In the 2000s, my company's all-important ESOP grew at a rapid rate so my ER planning grew at the same rate LOL! Another key thing which made me more depressed at my job was the end of the mostly telecommte gig I had for about 2 years (2001-2003). I had to make more of those awful trips to New Jersey even on a part-time basis (3 days a week) and I knew that would be my eventual undoing. It was very tough to juggle my home life with going to New Jersey 3 days a week which was wearing me out.

As for office politics and the like, I was living just fine on the reduced salary while still adding to my personal savings. I was always a bit aloof from the office stuff, partly because I just wasn't around as much as before (while I was still working F/T). I had no more promotions to get and my raises went from above average to average. I had never hung out with any of my coworkers except for one or two friends I had in the 23 years of working.

I still worked hard while I was there, just not quite as hard as when I was there F/T. With the lousy (and longer) commute I was not going to stay later than my usual quitting time.

In 2007, I switched to working 2 days a week instead of 3. I made a strong pitch to retain eligibility in the Group Health plan but my company stupidly would not budge. That was the last straw for me, as I was on COBRA in the interim. My ER planning now increased greatly as I could not stand the idea of working in New Jersey while still having to buy my own HI as if I were not working. I grew more and more depressed every day I had to drag my sorry ass to New Jersey. Several times each day, especially just after I arrived there, I would ask myself, "Why am I still working here and when can I get the hell out of here?" This made it tough to keep working hard.

Meanwhile, the big bond fund I planned to invest the still-growing ESOP into saw its NAV begin to drop in 2008. This was a great development because I would be able to buy into it at a depressed NAV. I had also found a decent, affordable individual HI plan I could switch to when my COBRA expired in 2009. The ESOP finally reached the amount I felt I would need to retire. I met with an investment advisor from Fidelity and I ran the numbers by him. I had also used their retirement planning software to build my own more detailed spreadsheet to aid in my own planning.

The pieces had fallen into place. The end was near. I finally began to feel better - not physically better from the awful commute, though. In October, 2008, I gave my notice and left at the end of that month. I worked hard in October, as my dwindling sense of loyalty still got me to finish the big project I had been working on for the last 18 months with only 45 minutes left in my last day!
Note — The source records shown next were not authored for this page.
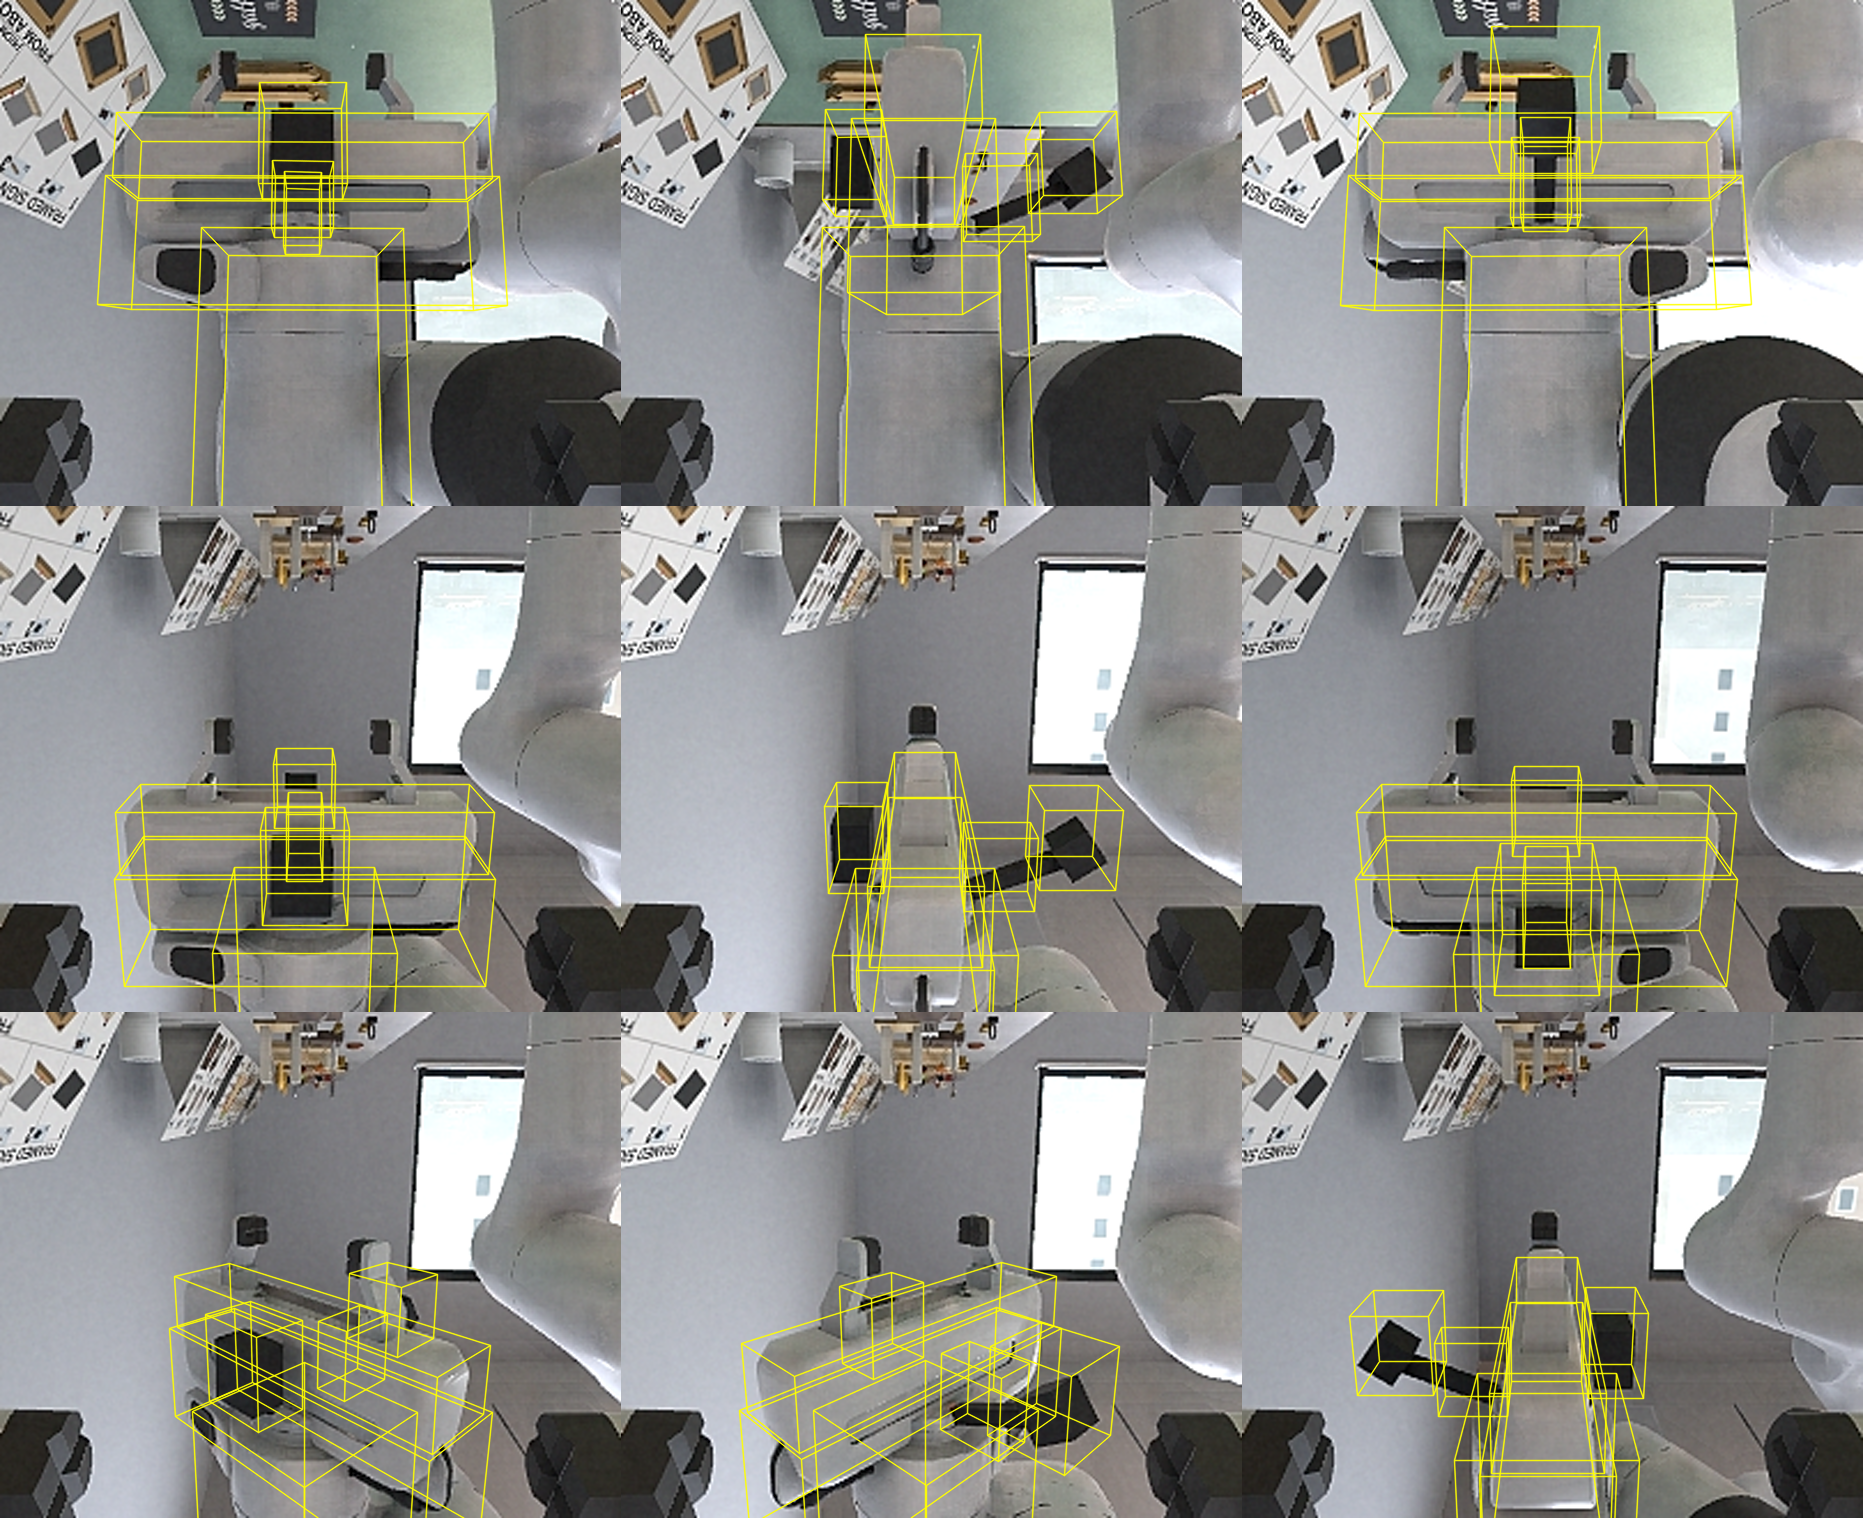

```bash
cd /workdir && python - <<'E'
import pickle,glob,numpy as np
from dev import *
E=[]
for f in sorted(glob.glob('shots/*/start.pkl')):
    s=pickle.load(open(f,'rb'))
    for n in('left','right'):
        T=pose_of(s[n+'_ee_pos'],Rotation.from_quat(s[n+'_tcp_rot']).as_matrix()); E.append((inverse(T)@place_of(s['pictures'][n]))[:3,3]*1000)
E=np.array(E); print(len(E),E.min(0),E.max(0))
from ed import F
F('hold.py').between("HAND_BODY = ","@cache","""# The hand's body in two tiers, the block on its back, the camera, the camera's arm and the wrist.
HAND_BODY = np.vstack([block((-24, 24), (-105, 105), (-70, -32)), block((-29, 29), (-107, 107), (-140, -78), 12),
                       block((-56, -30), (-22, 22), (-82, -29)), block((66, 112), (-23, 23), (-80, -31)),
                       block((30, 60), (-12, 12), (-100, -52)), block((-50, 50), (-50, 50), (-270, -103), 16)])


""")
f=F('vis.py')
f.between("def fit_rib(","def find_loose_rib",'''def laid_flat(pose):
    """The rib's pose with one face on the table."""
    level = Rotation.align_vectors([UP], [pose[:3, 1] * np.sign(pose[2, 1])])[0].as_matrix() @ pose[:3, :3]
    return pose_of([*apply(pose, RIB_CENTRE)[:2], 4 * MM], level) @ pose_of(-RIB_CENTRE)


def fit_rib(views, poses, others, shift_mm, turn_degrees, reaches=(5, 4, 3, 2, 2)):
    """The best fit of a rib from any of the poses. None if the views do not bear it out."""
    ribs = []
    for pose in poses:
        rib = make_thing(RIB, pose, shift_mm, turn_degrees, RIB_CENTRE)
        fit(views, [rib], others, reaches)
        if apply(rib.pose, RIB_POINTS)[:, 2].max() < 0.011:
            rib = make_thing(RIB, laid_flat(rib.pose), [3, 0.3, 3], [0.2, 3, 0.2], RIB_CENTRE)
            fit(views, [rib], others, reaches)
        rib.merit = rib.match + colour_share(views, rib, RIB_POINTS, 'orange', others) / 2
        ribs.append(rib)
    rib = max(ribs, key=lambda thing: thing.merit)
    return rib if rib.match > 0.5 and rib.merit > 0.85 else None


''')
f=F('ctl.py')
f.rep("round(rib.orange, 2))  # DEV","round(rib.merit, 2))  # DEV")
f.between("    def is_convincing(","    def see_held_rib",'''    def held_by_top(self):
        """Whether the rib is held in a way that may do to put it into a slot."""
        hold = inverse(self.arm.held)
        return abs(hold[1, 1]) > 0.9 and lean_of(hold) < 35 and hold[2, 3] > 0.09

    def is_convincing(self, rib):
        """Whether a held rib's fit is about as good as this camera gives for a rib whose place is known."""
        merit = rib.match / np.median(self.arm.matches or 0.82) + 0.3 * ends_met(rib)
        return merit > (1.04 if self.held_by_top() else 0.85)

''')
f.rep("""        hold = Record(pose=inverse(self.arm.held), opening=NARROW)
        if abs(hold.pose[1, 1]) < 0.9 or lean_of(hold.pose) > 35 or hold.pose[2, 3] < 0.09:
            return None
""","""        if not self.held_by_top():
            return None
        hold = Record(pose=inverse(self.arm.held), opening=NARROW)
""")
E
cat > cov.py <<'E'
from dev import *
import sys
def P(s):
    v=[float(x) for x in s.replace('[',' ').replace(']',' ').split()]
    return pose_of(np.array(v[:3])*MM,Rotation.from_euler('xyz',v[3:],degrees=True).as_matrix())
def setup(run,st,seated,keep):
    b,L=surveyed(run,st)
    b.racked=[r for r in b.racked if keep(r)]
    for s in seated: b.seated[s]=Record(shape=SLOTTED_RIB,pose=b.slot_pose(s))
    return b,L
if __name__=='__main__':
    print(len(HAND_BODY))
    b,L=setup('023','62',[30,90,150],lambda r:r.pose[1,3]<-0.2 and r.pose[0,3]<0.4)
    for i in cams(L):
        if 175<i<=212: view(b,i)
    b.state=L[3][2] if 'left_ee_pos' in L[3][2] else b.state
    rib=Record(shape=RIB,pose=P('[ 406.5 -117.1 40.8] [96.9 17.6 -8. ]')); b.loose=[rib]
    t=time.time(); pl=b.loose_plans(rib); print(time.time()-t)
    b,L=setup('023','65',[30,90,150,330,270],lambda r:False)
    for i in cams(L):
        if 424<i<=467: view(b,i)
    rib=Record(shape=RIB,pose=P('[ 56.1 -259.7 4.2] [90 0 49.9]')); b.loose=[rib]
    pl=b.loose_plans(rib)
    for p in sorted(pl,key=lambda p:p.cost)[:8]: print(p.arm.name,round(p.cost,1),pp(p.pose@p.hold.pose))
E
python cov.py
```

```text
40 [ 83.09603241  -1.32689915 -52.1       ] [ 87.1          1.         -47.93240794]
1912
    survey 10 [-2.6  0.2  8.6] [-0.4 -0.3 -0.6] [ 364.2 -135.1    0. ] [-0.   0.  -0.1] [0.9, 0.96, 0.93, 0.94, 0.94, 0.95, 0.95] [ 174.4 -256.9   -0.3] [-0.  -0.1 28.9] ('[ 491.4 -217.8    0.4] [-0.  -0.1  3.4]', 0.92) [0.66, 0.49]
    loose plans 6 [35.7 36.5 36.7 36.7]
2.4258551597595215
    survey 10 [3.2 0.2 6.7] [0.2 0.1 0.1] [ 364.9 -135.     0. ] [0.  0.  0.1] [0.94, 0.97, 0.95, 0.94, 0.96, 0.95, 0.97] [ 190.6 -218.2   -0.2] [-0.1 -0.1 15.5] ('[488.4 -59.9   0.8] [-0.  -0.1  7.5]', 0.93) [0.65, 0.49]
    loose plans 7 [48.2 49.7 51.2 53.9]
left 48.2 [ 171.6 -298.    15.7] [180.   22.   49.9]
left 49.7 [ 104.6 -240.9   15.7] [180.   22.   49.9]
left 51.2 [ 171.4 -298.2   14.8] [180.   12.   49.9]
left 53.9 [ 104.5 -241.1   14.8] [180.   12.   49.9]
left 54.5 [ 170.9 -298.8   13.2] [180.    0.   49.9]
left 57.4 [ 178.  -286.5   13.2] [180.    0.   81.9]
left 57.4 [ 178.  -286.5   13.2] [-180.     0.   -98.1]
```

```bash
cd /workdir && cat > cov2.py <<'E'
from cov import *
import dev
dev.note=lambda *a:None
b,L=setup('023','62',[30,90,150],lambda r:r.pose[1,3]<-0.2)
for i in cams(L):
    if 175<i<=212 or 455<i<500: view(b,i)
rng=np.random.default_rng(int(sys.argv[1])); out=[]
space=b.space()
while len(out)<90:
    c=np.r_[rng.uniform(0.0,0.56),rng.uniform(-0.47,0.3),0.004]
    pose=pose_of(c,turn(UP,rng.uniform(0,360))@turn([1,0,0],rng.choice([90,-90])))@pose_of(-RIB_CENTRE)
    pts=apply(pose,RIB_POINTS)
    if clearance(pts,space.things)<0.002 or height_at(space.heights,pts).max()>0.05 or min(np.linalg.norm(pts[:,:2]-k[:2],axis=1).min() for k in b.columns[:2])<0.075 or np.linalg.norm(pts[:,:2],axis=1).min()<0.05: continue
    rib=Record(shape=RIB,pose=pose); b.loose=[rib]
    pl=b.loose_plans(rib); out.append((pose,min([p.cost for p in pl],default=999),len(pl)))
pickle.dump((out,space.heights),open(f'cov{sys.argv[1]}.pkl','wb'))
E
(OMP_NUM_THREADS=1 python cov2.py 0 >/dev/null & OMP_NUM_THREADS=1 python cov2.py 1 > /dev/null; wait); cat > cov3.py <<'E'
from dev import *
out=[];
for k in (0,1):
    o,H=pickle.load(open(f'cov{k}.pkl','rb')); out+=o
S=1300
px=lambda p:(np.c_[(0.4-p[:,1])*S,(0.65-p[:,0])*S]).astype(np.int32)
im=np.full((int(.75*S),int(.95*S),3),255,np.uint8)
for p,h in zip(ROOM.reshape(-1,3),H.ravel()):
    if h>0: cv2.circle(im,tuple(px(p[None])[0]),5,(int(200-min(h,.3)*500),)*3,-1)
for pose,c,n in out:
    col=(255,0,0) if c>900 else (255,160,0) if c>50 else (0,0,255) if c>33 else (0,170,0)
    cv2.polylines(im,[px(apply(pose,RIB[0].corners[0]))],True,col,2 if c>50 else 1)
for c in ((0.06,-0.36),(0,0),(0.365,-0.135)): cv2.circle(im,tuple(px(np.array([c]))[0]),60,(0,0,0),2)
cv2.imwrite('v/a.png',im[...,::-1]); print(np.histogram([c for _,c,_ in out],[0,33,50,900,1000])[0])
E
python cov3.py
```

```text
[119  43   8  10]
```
In early November, I received my ESOP payout and 401(k) rollover check and set up these new accounts with Fidelity to get my money working for me instead of vice-versa.

I have been retired for 15 months now (I am 46) and it is great. No more getting up early. No more trips to New Jersey (especially in this crummy weather). My home life's daytime and evening schedule is easier to plan again. And my personal savings rate is still about 25% so I am turning a nice surplus from that big bond fund's dividends.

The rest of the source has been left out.